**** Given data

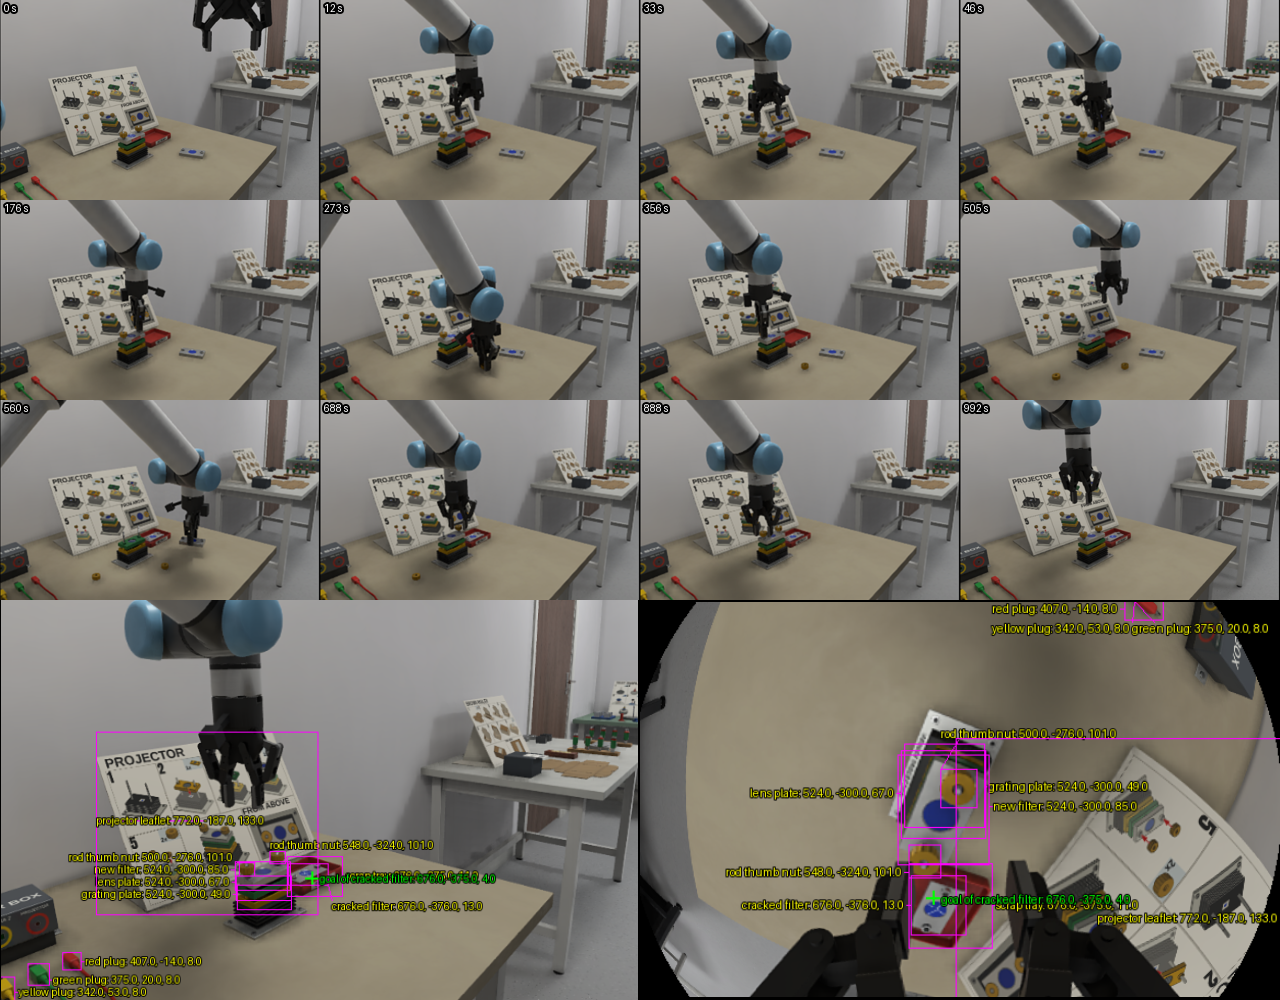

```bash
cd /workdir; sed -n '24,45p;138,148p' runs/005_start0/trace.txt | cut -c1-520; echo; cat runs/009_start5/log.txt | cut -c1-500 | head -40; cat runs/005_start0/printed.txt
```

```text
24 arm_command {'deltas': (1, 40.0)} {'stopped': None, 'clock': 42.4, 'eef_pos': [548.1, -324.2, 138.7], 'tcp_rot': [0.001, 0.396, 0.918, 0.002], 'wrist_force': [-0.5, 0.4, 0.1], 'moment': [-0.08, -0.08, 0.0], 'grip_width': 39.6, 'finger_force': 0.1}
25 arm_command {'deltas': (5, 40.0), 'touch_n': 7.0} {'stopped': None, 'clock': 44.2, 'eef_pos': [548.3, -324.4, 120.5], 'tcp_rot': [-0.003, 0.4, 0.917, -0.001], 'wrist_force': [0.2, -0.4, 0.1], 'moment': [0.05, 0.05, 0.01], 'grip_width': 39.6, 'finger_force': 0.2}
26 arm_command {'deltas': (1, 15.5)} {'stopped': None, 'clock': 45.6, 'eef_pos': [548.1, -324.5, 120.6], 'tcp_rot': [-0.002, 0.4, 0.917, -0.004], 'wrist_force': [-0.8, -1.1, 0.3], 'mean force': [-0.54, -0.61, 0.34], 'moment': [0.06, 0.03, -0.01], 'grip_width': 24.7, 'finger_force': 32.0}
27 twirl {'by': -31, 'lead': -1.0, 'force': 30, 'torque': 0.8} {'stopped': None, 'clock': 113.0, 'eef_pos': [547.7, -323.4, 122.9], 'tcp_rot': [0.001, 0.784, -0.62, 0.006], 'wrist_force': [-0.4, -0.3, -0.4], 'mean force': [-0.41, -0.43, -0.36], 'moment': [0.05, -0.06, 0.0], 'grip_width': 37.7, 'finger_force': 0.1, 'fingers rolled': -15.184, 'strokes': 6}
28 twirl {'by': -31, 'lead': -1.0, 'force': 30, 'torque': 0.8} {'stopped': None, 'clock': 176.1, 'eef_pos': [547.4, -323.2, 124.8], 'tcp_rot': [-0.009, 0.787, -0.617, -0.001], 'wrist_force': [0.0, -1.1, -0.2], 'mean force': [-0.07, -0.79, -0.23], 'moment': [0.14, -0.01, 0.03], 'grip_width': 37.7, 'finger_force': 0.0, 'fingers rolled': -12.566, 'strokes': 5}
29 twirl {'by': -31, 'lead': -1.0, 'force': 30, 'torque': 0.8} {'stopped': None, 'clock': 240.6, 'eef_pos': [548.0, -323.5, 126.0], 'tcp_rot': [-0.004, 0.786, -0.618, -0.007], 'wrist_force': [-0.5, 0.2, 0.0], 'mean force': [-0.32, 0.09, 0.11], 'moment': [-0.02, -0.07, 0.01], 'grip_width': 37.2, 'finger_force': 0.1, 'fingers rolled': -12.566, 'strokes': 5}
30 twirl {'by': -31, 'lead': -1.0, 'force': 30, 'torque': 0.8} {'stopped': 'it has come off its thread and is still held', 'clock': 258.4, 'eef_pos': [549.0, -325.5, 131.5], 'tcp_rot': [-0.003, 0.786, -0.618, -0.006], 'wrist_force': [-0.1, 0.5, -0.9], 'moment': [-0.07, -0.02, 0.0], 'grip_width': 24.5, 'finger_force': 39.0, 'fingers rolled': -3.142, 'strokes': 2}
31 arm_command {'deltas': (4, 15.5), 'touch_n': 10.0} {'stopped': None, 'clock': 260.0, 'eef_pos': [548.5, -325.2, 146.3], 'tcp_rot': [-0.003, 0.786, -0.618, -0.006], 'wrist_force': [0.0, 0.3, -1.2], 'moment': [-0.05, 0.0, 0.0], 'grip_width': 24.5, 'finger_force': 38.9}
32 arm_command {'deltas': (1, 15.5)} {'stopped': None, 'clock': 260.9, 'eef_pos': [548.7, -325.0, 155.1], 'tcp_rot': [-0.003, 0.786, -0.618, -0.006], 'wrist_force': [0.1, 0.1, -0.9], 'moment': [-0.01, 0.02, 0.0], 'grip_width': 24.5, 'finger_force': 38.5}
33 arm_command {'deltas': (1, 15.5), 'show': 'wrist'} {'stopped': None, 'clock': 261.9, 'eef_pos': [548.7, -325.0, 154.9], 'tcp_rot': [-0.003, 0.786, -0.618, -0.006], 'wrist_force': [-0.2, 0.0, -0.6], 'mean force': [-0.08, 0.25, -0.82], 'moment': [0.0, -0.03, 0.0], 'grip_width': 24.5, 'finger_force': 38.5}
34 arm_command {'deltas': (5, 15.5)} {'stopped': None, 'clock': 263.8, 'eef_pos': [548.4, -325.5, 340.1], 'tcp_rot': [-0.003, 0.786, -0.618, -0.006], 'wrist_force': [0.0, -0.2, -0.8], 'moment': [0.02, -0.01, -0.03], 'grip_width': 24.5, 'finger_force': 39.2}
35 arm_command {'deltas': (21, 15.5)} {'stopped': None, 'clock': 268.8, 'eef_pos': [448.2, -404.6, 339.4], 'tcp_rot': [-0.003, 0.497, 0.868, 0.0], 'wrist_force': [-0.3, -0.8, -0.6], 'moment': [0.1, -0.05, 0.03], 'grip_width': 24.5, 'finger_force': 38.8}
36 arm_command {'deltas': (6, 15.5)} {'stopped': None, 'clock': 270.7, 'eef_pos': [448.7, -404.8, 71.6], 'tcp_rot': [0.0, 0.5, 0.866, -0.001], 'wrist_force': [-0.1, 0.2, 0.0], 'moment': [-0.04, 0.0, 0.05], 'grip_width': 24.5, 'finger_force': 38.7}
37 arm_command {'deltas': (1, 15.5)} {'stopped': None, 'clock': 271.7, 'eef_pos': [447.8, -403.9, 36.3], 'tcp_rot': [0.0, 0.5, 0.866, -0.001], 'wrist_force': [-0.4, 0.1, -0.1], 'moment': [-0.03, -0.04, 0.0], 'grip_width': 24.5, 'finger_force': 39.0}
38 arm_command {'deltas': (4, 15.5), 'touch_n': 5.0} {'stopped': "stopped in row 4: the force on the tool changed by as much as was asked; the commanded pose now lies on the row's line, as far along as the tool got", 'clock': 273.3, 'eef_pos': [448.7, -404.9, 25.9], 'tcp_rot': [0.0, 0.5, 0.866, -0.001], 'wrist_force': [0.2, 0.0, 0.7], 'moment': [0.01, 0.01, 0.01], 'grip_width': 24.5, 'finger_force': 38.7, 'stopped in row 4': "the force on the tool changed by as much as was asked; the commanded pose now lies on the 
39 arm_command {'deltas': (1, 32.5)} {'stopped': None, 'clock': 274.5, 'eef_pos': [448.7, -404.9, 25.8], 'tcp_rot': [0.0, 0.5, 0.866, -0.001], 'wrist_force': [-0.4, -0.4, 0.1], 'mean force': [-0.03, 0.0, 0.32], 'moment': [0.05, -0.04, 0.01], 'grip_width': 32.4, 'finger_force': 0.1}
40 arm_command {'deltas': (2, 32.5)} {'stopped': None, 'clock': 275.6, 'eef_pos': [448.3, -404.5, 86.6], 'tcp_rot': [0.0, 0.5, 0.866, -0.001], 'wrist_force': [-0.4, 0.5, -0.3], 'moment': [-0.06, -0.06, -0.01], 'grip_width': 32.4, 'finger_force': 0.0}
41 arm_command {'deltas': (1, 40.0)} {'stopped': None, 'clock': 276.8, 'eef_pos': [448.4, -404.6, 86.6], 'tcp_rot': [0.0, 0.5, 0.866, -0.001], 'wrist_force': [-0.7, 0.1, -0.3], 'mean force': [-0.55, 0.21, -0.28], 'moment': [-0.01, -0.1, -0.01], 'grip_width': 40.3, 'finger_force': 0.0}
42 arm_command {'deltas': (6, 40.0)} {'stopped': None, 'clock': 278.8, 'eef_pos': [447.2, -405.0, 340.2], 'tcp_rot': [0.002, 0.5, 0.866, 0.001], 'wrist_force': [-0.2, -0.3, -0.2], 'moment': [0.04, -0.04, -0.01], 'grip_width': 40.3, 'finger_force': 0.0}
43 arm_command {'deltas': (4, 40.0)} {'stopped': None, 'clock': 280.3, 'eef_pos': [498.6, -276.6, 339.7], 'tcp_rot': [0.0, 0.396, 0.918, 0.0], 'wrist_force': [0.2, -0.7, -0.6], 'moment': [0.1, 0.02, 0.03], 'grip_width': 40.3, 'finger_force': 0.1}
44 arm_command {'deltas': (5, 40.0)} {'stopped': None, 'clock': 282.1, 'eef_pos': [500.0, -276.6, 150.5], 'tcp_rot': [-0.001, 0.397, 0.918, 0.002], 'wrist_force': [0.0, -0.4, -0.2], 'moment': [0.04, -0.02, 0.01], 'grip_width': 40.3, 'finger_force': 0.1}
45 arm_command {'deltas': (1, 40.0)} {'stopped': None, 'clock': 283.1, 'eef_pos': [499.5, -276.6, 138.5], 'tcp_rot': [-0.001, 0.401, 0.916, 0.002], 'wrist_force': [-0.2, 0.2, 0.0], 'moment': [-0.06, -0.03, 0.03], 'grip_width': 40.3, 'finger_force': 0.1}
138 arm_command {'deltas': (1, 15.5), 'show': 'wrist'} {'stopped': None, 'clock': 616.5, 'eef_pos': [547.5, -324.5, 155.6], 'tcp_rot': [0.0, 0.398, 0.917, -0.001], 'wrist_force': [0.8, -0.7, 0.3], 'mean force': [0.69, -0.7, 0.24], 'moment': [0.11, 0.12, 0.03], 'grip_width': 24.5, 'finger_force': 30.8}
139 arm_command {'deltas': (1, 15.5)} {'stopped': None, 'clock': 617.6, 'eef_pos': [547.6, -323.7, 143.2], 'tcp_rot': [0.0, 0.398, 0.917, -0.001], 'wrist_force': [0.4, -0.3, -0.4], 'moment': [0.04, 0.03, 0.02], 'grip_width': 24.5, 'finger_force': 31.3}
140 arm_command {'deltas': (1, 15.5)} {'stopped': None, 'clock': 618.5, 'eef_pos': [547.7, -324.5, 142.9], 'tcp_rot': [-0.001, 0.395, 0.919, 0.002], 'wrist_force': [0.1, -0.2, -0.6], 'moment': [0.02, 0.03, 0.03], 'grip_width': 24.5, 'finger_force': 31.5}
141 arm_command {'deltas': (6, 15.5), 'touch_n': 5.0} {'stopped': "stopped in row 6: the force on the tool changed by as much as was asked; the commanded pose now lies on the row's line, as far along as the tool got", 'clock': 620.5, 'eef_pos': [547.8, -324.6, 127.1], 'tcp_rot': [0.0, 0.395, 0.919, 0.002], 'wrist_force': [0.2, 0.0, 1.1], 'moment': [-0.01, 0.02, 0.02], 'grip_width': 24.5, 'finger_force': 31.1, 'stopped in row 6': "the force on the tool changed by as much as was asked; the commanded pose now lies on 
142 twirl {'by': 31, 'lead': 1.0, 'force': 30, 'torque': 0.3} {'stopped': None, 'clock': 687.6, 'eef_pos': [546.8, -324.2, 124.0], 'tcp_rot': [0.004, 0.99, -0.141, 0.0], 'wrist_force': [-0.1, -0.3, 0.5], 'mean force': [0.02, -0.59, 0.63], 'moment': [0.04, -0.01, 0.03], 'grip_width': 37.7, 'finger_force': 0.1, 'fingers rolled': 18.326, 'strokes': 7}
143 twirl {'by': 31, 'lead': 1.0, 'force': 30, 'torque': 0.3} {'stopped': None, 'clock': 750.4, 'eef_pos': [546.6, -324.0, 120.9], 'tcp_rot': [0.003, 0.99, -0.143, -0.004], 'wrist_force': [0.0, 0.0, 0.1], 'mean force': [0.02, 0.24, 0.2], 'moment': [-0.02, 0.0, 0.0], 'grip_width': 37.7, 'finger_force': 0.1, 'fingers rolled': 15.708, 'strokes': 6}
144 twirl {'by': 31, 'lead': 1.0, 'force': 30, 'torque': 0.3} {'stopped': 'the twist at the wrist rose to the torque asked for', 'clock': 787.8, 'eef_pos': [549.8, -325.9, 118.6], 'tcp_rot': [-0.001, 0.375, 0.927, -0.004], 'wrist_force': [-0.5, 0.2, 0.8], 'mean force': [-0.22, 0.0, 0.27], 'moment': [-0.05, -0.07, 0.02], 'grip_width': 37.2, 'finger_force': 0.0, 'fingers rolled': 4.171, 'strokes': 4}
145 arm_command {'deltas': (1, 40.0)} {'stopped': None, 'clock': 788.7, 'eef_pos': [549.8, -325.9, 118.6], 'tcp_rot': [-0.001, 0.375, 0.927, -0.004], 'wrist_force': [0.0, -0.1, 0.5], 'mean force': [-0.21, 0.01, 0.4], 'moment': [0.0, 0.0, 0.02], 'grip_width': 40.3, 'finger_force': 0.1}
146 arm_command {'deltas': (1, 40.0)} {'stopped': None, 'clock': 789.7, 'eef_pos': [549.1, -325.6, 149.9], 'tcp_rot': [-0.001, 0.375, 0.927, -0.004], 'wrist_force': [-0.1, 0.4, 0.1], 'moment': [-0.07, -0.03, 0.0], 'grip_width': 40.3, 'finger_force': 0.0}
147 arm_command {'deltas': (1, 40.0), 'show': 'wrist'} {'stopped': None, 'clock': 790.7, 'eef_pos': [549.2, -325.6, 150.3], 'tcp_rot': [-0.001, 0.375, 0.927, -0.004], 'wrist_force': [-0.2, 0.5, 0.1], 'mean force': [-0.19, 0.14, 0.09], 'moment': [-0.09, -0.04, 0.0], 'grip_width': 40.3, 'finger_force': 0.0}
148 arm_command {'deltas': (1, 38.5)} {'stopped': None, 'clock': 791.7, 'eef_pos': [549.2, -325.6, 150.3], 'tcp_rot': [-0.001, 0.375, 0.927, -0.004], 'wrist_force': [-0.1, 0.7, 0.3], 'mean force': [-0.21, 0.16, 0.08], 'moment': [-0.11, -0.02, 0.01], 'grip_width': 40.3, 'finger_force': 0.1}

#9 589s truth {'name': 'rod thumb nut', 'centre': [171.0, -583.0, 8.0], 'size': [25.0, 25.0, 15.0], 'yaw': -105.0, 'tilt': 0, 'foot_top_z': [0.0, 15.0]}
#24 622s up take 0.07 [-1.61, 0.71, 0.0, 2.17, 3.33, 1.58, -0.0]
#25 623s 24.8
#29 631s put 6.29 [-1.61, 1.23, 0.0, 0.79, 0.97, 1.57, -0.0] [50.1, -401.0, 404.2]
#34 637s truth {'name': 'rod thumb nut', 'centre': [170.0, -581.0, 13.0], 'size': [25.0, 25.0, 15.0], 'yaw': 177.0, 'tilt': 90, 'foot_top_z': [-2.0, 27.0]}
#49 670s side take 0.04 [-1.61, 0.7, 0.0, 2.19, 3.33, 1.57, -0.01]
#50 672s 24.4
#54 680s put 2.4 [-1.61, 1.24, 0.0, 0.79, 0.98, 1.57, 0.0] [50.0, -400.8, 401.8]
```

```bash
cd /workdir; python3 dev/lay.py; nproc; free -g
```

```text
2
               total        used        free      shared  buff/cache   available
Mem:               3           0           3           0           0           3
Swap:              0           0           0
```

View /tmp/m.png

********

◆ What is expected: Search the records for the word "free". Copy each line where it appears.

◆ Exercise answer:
cd /workdir; python3 dev/lay.py; nproc; free -g
               total        used        free      shared  buff/cache   available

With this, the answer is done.